The biggest challenges or pain points facing the local neighbourhood or local communities were a lack of hope, anxiety, cost of living, homelessness, suicide, drug and domestic violence.
Most churches are engaging in initiatives that could help to alleviate a challenge or pain point(s) and support the community to experience joy and a sense of connection. Some examples are community meals, toy runs, Empowered Faith Communities, emergency housing, schools/ education, men’s group, suicide prevention organisation, cooking clubs, assisting immigrants.
And finally, the main sentiments among pastors / leaders about how they are feeling this year are excitement and positivity, but at the same time, weariness – depending on the day!

4. Discernment Process – Consultation forum
During 2023, one of the BUV’s priorities was to define and demystify evangelism and this topic was a focus of our 6 Consultation Forums and discernment around the state and May Members’ Dinner. Feedback from the table discussion at both events is summarised below.

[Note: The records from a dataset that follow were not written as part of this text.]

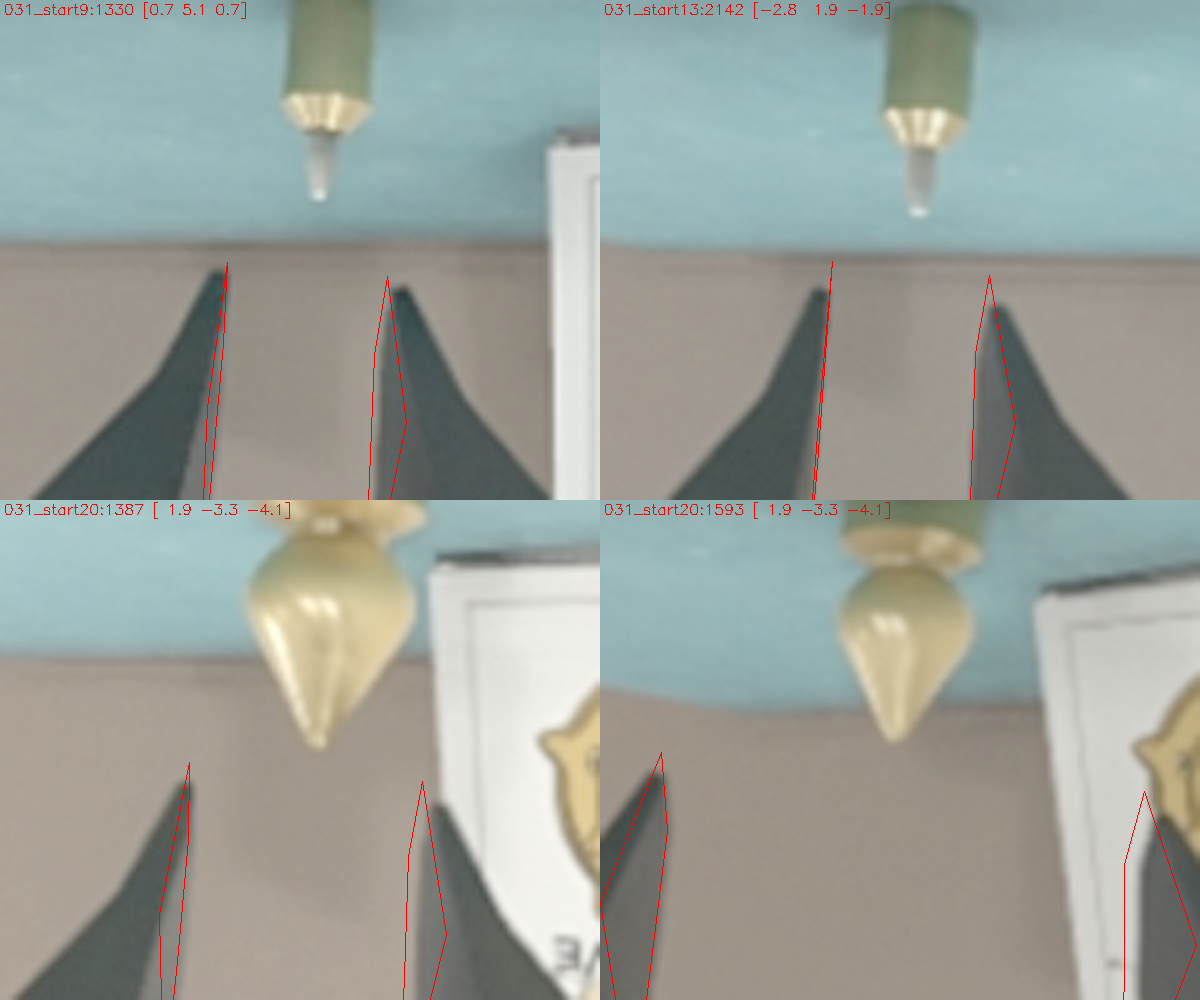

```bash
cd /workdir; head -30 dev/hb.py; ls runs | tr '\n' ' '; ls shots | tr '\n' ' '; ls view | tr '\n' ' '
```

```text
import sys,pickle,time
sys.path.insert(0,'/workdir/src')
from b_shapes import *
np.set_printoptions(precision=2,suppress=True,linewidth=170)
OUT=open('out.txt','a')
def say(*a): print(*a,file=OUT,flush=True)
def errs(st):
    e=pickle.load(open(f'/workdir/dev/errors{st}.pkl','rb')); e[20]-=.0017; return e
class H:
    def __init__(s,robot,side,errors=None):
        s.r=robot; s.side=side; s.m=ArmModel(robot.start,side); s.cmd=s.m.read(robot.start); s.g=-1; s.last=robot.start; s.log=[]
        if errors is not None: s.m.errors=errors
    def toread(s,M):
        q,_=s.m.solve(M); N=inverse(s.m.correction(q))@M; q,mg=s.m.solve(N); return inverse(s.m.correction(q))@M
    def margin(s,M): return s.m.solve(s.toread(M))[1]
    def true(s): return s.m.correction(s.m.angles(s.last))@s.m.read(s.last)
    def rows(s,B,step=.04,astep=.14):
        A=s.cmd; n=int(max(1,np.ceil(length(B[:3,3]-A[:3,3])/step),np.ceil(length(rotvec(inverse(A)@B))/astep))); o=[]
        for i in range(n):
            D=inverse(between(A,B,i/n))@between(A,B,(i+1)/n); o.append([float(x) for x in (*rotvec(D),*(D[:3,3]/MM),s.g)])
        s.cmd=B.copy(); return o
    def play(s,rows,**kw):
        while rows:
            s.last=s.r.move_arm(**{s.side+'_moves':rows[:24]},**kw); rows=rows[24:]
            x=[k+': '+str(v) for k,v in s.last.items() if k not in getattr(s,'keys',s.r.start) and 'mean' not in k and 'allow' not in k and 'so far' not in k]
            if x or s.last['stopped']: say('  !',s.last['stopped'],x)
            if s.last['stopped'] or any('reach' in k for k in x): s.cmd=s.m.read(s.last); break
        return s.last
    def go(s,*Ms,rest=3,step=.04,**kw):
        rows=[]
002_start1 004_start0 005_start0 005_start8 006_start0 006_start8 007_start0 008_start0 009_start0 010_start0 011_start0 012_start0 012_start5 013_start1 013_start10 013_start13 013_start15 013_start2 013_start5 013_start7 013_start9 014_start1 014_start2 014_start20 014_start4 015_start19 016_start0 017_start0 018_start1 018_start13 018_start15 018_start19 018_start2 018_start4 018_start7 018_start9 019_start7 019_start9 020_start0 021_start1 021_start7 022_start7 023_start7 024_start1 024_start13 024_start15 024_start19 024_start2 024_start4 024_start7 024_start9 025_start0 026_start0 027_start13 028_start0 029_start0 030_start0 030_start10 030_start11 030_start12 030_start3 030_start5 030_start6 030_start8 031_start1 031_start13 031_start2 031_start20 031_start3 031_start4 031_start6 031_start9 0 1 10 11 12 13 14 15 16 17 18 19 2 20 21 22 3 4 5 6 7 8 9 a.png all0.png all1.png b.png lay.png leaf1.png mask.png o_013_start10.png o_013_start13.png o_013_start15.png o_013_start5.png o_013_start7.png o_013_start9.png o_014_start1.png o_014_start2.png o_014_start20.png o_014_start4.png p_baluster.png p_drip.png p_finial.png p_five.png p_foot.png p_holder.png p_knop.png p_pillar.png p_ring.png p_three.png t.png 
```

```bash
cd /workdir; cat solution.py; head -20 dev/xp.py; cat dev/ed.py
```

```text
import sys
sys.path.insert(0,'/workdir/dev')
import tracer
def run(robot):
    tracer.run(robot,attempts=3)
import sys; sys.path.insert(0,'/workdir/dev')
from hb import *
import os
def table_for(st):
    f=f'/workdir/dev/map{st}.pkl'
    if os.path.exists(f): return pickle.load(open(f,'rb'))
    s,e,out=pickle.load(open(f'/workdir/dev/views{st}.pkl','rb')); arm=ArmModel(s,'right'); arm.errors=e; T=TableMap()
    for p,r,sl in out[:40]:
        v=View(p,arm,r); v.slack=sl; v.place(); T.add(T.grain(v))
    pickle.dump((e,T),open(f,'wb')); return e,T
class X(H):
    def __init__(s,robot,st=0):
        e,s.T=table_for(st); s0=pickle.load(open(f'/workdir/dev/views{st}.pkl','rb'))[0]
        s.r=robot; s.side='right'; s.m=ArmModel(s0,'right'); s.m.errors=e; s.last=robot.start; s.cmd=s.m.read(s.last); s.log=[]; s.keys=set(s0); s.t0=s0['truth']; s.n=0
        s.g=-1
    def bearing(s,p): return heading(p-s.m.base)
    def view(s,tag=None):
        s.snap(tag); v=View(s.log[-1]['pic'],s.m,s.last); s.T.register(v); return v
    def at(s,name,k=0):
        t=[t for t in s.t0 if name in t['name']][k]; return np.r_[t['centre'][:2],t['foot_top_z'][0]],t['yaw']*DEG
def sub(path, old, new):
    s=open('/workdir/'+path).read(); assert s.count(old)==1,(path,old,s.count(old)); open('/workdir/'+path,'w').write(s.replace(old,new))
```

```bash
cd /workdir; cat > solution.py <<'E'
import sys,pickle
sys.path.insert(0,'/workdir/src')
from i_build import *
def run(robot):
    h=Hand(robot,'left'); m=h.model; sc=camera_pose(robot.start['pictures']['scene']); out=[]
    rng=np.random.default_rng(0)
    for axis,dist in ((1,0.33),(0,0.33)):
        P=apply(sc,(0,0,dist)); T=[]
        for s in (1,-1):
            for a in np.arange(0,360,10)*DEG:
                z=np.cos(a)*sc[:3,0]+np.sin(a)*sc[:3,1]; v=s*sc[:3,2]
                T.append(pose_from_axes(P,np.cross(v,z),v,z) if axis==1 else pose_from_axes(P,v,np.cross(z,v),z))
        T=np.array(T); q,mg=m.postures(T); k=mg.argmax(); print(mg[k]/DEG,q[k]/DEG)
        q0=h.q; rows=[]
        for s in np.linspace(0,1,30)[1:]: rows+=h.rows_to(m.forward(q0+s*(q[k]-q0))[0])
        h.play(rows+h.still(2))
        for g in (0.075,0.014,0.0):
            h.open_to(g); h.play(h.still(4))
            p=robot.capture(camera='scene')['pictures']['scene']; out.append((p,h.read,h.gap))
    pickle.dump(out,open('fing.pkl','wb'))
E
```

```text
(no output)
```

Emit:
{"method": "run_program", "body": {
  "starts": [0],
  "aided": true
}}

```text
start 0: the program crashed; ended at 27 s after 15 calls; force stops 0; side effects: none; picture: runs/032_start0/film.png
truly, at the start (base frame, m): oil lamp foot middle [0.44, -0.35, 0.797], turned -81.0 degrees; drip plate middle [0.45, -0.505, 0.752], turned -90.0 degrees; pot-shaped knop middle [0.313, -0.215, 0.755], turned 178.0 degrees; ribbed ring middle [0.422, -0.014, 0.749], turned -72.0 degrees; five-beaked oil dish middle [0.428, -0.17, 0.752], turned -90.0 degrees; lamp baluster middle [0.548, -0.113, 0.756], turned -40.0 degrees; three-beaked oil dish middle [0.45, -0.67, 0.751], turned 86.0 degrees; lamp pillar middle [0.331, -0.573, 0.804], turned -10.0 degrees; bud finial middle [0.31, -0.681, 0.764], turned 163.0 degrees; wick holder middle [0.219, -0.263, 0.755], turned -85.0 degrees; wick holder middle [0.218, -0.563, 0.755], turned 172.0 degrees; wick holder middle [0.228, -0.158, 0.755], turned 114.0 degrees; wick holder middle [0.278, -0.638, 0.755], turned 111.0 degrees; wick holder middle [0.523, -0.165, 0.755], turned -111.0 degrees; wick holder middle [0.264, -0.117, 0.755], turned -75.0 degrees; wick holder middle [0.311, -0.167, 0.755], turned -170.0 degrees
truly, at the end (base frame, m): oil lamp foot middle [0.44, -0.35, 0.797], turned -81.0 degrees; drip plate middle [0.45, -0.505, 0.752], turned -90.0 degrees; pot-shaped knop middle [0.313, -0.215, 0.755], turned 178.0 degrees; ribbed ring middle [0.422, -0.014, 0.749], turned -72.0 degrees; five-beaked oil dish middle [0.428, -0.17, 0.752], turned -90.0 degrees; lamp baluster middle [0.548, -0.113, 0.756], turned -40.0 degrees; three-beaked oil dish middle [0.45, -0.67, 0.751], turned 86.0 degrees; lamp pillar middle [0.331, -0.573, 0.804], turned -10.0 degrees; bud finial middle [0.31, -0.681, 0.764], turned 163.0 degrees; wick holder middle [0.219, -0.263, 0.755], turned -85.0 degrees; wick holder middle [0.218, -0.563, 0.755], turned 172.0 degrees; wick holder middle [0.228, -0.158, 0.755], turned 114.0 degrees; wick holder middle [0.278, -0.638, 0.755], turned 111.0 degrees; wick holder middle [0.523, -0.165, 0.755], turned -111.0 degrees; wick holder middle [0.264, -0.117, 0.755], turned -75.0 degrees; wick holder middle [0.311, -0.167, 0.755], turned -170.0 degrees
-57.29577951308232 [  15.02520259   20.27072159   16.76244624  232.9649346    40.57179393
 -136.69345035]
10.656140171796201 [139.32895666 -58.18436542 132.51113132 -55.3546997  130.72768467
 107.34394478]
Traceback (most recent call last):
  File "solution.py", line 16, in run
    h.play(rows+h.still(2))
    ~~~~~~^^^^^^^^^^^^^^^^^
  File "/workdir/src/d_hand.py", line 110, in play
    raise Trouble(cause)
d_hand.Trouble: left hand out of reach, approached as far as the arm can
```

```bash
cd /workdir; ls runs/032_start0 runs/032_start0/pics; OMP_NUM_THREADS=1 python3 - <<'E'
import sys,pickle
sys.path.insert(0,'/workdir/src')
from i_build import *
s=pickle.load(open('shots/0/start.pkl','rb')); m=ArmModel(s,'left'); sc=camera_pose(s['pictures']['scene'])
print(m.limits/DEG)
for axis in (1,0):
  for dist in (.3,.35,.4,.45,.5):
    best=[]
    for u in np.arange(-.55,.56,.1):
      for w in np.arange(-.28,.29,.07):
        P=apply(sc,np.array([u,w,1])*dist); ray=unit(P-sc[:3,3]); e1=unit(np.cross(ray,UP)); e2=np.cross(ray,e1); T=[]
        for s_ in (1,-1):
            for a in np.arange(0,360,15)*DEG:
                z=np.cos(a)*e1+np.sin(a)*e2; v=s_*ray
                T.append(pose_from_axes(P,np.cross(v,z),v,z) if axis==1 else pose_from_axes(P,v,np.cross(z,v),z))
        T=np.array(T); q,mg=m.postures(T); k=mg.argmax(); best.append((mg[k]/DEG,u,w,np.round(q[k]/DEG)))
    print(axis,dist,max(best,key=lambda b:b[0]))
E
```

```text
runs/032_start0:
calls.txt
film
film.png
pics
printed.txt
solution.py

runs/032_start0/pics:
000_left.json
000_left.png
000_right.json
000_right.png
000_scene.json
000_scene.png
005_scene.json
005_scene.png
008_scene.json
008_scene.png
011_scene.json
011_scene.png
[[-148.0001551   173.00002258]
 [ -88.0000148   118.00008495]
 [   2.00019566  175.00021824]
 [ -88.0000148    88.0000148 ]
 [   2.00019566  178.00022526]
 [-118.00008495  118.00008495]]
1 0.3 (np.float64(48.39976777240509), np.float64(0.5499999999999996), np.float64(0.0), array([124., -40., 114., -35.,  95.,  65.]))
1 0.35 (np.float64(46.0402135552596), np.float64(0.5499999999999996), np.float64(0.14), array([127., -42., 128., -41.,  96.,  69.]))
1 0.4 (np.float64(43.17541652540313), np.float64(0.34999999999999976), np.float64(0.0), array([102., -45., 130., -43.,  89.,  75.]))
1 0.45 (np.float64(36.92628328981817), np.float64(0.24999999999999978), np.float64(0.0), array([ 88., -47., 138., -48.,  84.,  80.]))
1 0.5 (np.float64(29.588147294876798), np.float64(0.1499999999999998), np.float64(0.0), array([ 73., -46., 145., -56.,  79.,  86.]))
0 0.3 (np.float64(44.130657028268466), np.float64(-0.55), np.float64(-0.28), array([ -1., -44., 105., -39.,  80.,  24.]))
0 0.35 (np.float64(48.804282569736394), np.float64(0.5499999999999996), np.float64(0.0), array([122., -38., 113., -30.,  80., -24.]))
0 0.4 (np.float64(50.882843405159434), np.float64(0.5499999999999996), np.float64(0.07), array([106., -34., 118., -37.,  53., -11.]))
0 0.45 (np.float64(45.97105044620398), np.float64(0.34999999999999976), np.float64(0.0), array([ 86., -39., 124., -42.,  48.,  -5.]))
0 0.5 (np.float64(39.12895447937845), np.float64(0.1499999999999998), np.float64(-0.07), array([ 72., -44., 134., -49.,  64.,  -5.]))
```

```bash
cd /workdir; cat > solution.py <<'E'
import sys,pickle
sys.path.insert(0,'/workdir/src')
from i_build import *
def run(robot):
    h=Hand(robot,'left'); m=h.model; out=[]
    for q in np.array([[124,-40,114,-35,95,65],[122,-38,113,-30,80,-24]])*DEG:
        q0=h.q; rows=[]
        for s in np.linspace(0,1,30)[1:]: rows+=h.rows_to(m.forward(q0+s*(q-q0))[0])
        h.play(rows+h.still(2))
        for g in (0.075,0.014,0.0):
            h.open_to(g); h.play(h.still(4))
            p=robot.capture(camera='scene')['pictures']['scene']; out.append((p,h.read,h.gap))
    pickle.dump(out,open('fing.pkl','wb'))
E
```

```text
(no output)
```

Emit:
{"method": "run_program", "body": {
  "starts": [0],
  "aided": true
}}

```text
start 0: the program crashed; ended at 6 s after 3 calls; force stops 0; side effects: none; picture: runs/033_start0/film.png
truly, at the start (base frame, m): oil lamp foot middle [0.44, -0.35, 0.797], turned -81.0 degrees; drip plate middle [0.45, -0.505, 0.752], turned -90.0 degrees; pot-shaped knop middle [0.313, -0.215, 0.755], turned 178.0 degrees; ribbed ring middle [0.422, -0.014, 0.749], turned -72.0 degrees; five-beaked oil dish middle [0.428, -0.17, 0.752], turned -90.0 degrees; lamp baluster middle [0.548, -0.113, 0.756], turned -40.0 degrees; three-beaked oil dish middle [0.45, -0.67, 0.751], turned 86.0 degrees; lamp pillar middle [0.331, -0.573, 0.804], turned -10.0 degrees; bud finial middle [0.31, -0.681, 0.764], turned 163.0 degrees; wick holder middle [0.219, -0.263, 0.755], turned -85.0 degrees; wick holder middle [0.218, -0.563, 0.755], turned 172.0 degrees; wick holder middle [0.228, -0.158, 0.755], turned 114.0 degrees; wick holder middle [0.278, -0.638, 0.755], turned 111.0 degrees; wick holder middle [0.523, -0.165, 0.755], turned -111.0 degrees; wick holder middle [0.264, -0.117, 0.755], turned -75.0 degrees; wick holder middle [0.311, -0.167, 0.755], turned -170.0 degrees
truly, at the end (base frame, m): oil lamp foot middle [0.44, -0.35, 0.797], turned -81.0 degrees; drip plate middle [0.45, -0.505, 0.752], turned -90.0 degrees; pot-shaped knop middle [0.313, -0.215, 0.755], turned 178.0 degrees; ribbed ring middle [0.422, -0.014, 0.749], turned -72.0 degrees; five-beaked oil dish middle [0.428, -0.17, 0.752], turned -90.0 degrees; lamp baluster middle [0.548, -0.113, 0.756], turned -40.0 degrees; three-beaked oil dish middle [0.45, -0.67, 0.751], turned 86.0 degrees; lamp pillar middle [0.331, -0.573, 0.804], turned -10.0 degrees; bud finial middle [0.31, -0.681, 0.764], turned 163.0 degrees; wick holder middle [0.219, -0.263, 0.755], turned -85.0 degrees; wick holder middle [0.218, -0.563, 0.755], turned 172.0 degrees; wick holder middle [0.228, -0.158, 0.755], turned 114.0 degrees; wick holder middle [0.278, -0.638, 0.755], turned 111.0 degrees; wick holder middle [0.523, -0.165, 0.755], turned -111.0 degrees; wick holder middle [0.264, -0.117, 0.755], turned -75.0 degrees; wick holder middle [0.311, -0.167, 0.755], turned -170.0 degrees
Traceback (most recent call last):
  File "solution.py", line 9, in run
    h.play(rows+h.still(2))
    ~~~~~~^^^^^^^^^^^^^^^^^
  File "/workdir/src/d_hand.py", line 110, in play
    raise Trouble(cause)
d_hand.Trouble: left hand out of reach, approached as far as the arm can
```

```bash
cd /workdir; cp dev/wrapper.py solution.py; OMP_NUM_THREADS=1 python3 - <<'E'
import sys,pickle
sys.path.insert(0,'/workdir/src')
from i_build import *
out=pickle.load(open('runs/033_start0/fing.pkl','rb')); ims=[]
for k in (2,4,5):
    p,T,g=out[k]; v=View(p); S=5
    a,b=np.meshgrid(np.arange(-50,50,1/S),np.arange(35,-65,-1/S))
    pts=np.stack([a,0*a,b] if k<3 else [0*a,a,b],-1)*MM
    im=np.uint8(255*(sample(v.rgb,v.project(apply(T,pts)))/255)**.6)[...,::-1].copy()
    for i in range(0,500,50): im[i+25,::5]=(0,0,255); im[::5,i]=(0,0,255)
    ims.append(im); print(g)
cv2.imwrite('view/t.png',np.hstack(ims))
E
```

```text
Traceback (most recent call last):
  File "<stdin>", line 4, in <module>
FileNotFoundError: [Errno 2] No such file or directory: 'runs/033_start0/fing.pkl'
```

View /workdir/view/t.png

The main challenges for evangelism expressed were around the:
Fear of evangelising and the lack of priority / interest / equipping
Negative reputation of the church and the hostility toward Christianity in community
Lack of relationships with neighbours and non-Christians
Consumer culture

The main opportunities for evangelism expressed were:
Friendship evangelism – outside church – sharing authentic daily life with people and being there when need arises, listening
Online/ New Tech – embracing online platforms for some who may not or cannot come to a church and new technology to connect with younger generations

Resources the BUV Support Hub could equip you with in this area?
Evangelism training and equipping – how to share
Provide relevant words – how to communicate
Share stories and resources about ways we can be in community?
Grants for projects
Discounted training
Package video resources eg. BLESS, etc

5. External Community Pain Points

“A sense of fear prevails in some places, as well as a sense of bunkering down and sticking too close family and friends. The world’s a less friendly place, scammers, drugs, inflation are all
having an impact in society, particularly after long periods of isolation and disconnection post-Covid lockdowns. I think people have
become more insular, less trusting; compounded by the fear of
inflation and what lies ahead financially.”

What could people of faith do to increase joy fun and connection for people in community?
Provide mental health services that are accessible and affordable without long waiting list times, free or low cost place for people to meet and engage with each other. Helping the vulnerable with food / medical deliveries, anonymously so they don’t feel embarrassed. Help people to help other people.